Arabic-language weekly women's magazine published in Egypt

Nesf El Dunia (نصف الدنيا), also known as Nisf El Dunia, is a monthly women's and political magazine. It was published in Cairo, Egypt, and has been in circulation since 1989.

==History and profile==
Nesf El Dunia was first published in 1989. It is published by Al Ahram publication group, and its editors-in-chief are appointed by the Supreme Press Council which is a state-run body. The weekly is based in Cairo.

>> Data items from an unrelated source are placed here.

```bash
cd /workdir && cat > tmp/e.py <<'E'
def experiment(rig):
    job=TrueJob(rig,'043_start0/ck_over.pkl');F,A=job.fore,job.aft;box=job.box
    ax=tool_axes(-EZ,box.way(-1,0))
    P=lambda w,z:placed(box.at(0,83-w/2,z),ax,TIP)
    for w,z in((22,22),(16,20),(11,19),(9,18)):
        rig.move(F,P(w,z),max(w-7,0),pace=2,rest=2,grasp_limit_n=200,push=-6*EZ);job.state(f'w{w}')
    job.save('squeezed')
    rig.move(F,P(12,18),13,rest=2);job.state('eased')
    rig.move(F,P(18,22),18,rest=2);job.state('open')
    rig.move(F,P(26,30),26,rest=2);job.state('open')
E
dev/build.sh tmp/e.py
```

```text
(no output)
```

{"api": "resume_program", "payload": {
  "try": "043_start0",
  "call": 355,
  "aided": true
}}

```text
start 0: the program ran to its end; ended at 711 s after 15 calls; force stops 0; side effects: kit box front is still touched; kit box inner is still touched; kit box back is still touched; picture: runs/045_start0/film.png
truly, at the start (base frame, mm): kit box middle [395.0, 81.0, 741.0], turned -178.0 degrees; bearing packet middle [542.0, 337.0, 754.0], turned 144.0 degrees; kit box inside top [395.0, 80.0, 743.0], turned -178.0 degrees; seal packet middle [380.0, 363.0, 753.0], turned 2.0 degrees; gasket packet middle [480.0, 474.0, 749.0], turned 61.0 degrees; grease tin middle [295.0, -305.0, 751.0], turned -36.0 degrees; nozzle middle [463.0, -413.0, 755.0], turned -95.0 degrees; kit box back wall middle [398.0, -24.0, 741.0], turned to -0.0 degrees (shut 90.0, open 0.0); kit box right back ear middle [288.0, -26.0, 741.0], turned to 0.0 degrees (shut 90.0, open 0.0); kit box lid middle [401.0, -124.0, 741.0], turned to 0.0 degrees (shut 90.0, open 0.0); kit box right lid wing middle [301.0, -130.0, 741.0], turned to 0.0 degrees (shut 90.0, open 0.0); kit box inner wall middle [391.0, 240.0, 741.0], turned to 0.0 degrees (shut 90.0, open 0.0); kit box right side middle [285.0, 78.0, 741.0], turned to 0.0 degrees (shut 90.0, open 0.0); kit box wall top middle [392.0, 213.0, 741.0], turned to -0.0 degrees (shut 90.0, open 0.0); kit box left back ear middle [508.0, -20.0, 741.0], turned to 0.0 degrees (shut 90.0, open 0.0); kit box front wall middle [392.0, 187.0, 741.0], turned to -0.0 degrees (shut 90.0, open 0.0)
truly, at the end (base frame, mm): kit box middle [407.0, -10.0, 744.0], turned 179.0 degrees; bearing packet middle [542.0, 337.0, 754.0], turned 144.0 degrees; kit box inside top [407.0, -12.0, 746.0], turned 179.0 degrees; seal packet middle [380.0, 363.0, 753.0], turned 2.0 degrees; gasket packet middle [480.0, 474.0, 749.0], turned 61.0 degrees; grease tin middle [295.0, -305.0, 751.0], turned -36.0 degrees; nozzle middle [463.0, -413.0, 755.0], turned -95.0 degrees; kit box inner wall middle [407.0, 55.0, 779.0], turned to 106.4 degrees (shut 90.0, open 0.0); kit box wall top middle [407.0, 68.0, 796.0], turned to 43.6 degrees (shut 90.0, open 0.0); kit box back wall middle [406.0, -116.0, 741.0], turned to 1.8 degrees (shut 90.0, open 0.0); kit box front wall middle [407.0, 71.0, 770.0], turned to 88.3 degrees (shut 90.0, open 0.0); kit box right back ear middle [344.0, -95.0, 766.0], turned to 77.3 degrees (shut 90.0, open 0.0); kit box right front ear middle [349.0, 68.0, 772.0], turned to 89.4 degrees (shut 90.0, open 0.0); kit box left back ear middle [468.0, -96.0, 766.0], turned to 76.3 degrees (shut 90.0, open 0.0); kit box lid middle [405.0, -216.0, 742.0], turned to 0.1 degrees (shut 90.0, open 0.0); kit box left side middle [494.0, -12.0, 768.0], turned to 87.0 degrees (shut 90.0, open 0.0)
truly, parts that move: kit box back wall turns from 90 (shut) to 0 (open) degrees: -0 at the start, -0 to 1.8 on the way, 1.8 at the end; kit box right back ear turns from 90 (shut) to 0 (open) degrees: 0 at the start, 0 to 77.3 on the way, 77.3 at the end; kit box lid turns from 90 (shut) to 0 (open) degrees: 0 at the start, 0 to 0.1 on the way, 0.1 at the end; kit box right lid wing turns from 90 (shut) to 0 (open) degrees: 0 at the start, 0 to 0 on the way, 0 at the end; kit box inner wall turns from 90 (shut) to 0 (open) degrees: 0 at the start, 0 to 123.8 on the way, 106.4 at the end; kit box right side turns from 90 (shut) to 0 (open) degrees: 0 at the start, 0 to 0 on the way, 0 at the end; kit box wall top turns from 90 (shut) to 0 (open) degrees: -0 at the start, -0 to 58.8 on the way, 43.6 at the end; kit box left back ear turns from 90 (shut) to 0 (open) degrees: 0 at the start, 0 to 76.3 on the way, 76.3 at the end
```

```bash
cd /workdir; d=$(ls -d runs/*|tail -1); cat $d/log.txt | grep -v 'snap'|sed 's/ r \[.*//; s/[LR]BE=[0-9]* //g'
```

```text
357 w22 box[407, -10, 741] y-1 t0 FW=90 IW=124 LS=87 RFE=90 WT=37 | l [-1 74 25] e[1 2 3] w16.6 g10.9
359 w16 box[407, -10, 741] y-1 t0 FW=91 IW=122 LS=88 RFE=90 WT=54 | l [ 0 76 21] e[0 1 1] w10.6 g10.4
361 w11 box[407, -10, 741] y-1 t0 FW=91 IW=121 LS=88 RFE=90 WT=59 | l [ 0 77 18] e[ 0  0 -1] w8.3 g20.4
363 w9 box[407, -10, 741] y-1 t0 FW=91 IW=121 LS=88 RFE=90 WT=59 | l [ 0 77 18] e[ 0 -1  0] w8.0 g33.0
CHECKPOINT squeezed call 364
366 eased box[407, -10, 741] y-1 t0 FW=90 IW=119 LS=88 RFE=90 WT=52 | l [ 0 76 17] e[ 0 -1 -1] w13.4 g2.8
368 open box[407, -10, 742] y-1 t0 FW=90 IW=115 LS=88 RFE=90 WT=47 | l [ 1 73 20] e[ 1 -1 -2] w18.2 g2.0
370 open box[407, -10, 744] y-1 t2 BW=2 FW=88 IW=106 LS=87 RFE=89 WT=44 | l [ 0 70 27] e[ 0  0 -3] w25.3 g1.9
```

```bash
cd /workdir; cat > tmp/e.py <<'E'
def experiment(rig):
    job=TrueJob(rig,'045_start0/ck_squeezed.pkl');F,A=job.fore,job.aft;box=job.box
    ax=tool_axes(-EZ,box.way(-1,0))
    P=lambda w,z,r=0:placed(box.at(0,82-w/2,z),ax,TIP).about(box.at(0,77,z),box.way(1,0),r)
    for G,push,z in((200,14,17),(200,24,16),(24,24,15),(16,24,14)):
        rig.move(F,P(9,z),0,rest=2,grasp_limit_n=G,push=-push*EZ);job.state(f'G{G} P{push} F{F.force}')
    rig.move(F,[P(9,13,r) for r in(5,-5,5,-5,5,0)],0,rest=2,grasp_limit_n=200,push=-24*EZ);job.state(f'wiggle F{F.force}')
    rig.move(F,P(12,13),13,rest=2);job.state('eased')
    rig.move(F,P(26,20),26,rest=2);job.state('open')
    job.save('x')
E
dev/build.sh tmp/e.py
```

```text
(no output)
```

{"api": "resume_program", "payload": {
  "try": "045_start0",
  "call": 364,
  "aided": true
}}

The magazine targets the working Egyptian women. It offers political news, and covers also articles about legal, religious, social affairs, focusing on their relation to women. The magazine includes a special section on female genital mutilation which features articles about its negative aspects. In addition, the weekly publishes interviews with significant female figures one of which was with Naglaa Ali Mahmoud, wife of Egypt's former President Mohamed Morsi.

Afkar El Kharadly and Ali Al Sayed are former editors-in-chief of the weekly. In June 2014, Amal Fawzi was appointed to the post. In September 2020 Marwa Mamdouh Anis Al Tobji was named as the editor-in-chief of the magazine. In April 2024, the magazine "Nifs El Dunia" was merged with "El Beit Magazine," transforming it into a monthly publication. Sawsan Mourad Ezzelarab took over as the editor-in-chief.

The circulation of Nesf El Dunia in 2000 was 350,000 copies.